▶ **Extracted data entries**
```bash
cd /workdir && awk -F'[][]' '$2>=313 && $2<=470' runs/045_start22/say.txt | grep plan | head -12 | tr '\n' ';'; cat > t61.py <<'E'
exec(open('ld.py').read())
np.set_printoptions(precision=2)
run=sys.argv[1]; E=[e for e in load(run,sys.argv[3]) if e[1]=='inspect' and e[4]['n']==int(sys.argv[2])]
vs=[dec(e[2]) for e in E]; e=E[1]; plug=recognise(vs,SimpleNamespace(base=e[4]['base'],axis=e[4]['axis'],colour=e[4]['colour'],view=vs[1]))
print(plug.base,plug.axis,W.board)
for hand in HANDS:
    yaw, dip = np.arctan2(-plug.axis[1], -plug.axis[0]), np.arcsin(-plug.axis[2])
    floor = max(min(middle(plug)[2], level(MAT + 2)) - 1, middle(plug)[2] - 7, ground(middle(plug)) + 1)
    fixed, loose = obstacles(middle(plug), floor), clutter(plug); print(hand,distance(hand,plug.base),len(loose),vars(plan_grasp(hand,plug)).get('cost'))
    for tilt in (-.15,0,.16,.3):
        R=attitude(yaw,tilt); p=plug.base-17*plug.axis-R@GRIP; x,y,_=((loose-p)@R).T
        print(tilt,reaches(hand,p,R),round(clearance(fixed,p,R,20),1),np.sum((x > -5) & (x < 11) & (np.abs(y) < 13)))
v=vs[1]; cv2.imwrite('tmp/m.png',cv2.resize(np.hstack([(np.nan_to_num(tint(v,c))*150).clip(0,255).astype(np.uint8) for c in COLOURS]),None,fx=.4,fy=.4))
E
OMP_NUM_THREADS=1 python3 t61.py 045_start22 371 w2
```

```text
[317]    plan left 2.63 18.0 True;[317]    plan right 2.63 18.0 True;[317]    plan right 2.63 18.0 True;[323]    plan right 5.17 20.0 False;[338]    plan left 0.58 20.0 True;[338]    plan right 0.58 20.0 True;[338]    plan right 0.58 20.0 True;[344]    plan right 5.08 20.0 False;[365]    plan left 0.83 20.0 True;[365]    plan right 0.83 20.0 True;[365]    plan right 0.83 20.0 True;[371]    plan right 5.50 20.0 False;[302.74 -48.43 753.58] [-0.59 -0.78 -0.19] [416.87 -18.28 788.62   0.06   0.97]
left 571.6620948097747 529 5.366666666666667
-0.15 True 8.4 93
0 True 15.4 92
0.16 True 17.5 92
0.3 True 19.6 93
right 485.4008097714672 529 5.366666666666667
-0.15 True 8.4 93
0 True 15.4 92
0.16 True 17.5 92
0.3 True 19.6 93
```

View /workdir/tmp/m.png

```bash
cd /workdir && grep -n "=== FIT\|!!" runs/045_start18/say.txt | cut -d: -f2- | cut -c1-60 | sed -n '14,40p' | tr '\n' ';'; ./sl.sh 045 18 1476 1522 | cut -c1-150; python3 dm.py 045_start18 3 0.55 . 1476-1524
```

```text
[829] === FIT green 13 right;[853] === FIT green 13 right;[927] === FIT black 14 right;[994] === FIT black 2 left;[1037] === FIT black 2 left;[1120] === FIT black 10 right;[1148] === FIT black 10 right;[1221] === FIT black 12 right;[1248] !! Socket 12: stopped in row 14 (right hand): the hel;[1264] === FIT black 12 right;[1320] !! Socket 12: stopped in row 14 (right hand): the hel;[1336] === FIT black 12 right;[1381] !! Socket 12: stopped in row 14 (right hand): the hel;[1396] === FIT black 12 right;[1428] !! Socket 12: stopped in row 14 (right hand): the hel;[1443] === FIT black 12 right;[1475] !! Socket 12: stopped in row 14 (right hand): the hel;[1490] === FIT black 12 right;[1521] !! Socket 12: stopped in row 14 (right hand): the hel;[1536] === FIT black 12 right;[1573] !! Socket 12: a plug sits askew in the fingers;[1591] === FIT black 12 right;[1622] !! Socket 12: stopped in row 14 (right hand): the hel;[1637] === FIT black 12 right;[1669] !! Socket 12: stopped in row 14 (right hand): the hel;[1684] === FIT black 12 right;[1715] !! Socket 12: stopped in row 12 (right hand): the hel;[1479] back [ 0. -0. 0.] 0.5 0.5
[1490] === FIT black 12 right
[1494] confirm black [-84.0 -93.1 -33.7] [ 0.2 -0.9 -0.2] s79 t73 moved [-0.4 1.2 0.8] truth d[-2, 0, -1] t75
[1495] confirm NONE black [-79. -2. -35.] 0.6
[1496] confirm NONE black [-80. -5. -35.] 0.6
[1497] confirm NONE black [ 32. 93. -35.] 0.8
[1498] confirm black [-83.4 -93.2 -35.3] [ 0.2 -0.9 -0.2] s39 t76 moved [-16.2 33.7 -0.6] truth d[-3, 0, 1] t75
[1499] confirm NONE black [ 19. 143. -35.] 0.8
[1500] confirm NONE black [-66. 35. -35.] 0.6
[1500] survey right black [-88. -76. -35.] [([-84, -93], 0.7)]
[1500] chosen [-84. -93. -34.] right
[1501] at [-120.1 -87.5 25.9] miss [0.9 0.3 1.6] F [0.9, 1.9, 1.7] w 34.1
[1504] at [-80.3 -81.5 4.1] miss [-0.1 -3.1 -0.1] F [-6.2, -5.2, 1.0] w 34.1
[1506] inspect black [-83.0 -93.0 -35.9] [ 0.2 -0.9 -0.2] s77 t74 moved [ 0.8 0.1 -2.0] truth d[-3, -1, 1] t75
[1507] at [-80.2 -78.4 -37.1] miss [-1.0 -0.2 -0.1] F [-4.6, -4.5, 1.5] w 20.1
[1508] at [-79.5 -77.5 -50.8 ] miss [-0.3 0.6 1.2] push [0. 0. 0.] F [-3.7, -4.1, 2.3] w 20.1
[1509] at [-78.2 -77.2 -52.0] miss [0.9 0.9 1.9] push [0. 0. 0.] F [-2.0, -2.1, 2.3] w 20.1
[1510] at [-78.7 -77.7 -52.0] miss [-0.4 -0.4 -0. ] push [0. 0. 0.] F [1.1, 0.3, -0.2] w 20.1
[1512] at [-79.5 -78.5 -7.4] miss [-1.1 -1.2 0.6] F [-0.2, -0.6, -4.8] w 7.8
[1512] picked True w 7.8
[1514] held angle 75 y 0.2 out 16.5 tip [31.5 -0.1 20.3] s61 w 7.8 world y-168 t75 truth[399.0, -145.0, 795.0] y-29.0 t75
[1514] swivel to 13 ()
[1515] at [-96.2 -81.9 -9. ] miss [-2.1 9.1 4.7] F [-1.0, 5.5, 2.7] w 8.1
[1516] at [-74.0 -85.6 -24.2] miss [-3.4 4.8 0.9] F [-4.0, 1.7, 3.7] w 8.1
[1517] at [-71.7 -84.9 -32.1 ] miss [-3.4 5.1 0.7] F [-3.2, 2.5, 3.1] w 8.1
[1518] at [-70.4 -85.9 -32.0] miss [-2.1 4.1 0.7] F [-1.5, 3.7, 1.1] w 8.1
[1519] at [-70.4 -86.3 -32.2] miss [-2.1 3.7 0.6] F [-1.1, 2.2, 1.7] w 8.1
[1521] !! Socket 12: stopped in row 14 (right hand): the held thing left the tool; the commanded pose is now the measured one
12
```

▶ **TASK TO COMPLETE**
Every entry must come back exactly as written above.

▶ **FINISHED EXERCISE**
```bash
cd /workdir && awk -F'[][]' '$2>=313 && $2<=470' runs/045_start22/say.txt | grep plan | head -12 | tr '\n' ';'; cat > t61.py <<'E'
exec(open('ld.py').read())
np.set_printoptions(precision=2)
run=sys.argv[1]; E=[e for e in load(run,sys.argv[3]) if e[1]=='inspect' and e[4]['n']==int(sys.argv[2])]
vs=[dec(e[2]) for e in E]; e=E[1]; plug=recognise(vs,SimpleNamespace(base=e[4]['base'],axis=e[4]['axis'],colour=e[4]['colour'],view=vs[1]))
print(plug.base,plug.axis,W.board)
for hand in HANDS:
    yaw, dip = np.arctan2(-plug.axis[1], -plug.axis[0]), np.arcsin(-plug.axis[2])
    floor = max(min(middle(plug)[2], level(MAT + 2)) - 1, middle(plug)[2] - 7, ground(middle(plug)) + 1)
    fixed, loose = obstacles(middle(plug), floor), clutter(plug); print(hand,distance(hand,plug.base),len(loose),vars(plan_grasp(hand,plug)).get('cost'))
    for tilt in (-.15,0,.16,.3):
        R=attitude(yaw,tilt); p=plug.base-17*plug.axis-R@GRIP; x,y,_=((loose-p)@R).T
        print(tilt,reaches(hand,p,R),round(clearance(fixed,p,R,20),1),np.sum((x > -5) & (x < 11) & (np.abs(y) < 13)))
v=vs[1]; cv2.imwrite('tmp/m.png',cv2.resize(np.hstack([(np.nan_to_num(tint(v,c))*150).clip(0,255).astype(np.uint8) for c in COLOURS]),None,fx=.4,fy=.4))
E
OMP_NUM_THREADS=1 python3 t61.py 045_start22 371 w2
```

```text
[317]    plan left 2.63 18.0 True;[317]    plan right 2.63 18.0 True;[317]    plan right 2.63 18.0 True;[323]    plan right 5.17 20.0 False;[338]    plan left 0.58 20.0 True;[338]    plan right 0.58 20.0 True;[338]    plan right 0.58 20.0 True;[344]    plan right 5.08 20.0 False;[365]    plan left 0.83 20.0 True;[365]    plan right 0.83 20.0 True;[365]    plan right 0.83 20.0 True;[371]    plan right 5.50 20.0 False;[302.74 -48.43 753.58] [-0.59 -0.78 -0.19] [416.87 -18.28 788.62   0.06   0.97]
left 571.6620948097747 529 5.366666666666667
-0.15 True 8.4 93
0 True 15.4 92
0.16 True 17.5 92
0.3 True 19.6 93
right 485.4008097714672 529 5.366666666666667
-0.15 True 8.4 93
0 True 15.4 92
0.16 True 17.5 92
0.3 True 19.6 93
```

View /workdir/tmp/m.png

```bash
cd /workdir && grep -n "=== FIT\|!!" runs/045_start18/say.txt | cut -d: -f2- | cut -c1-60 | sed -n '14,40p' | tr '\n' ';'; ./sl.sh 045 18 1476 1522 | cut -c1-150; python3 dm.py 045_start18 3 0.55 . 1476-1524
```

```text
[829] === FIT green 13 right;[853] === FIT green 13 right;[927] === FIT black 14 right;[994] === FIT black 2 left;[1037] === FIT black 2 left;[1120] === FIT black 10 right;[1148] === FIT black 10 right;[1221] === FIT black 12 right;[1248] !! Socket 12: stopped in row 14 (right hand): the hel;[1264] === FIT black 12 right;[1320] !! Socket 12: stopped in row 14 (right hand): the hel;[1336] === FIT black 12 right;[1381] !! Socket 12: stopped in row 14 (right hand): the hel;[1396] === FIT black 12 right;[1428] !! Socket 12: stopped in row 14 (right hand): the hel;[1443] === FIT black 12 right;[1475] !! Socket 12: stopped in row 14 (right hand): the hel;[1490] === FIT black 12 right;[1521] !! Socket 12: stopped in row 14 (right hand): the hel;[1536] === FIT black 12 right;[1573] !! Socket 12: a plug sits askew in the fingers;[1591] === FIT black 12 right;[1622] !! Socket 12: stopped in row 14 (right hand): the hel;[1637] === FIT black 12 right;[1669] !! Socket 12: stopped in row 14 (right hand): the hel;[1684] === FIT black 12 right;[1715] !! Socket 12: stopped in row 12 (right hand): the hel;[1479] back [ 0. -0. 0.] 0.5 0.5
[1490] === FIT black 12 right
[1494] confirm black [-84.0 -93.1 -33.7] [ 0.2 -0.9 -0.2] s79 t73 moved [-0.4 1.2 0.8] truth d[-2, 0, -1] t75
[1495] confirm NONE black [-79. -2. -35.] 0.6
[1496] confirm NONE black [-80. -5. -35.] 0.6
[1497] confirm NONE black [ 32. 93. -35.] 0.8
[1498] confirm black [-83.4 -93.2 -35.3] [ 0.2 -0.9 -0.2] s39 t76 moved [-16.2 33.7 -0.6] truth d[-3, 0, 1] t75
[1499] confirm NONE black [ 19. 143. -35.] 0.8
[1500] confirm NONE black [-66. 35. -35.] 0.6
[1500] survey right black [-88. -76. -35.] [([-84, -93], 0.7)]
[1500] chosen [-84. -93. -34.] right
[1501] at [-120.1 -87.5 25.9] miss [0.9 0.3 1.6] F [0.9, 1.9, 1.7] w 34.1
[1504] at [-80.3 -81.5 4.1] miss [-0.1 -3.1 -0.1] F [-6.2, -5.2, 1.0] w 34.1
[1506] inspect black [-83.0 -93.0 -35.9] [ 0.2 -0.9 -0.2] s77 t74 moved [ 0.8 0.1 -2.0] truth d[-3, -1, 1] t75
[1507] at [-80.2 -78.4 -37.1] miss [-1.0 -0.2 -0.1] F [-4.6, -4.5, 1.5] w 20.1
[1508] at [-79.5 -77.5 -50.8 ] miss [-0.3 0.6 1.2] push [0. 0. 0.] F [-3.7, -4.1, 2.3] w 20.1
[1509] at [-78.2 -77.2 -52.0] miss [0.9 0.9 1.9] push [0. 0. 0.] F [-2.0, -2.1, 2.3] w 20.1
[1510] at [-78.7 -77.7 -52.0] miss [-0.4 -0.4 -0. ] push [0. 0. 0.] F [1.1, 0.3, -0.2] w 20.1
[1512] at [-79.5 -78.5 -7.4] miss [-1.1 -1.2 0.6] F [-0.2, -0.6, -4.8] w 7.8
[1512] picked True w 7.8
[1514] held angle 75 y 0.2 out 16.5 tip [31.5 -0.1 20.3] s61 w 7.8 world y-168 t75 truth[399.0, -145.0, 795.0] y-29.0 t75
[1514] swivel to 13 ()
[1515] at [-96.2 -81.9 -9. ] miss [-2.1 9.1 4.7] F [-1.0, 5.5, 2.7] w 8.1
[1516] at [-74.0 -85.6 -24.2] miss [-3.4 4.8 0.9] F [-4.0, 1.7, 3.7] w 8.1
[1517] at [-71.7 -84.9 -32.1 ] miss [-3.4 5.1 0.7] F [-3.2, 2.5, 3.1] w 8.1
[1518] at [-70.4 -85.9 -32.0] miss [-2.1 4.1 0.7] F [-1.5, 3.7, 1.1] w 8.1
[1519] at [-70.4 -86.3 -32.2] miss [-2.1 3.7 0.6] F [-1.1, 2.2, 1.7] w 8.1
[1521] !! Socket 12: stopped in row 14 (right hand): the held thing left the tool; the commanded pose is now the measured one
12
```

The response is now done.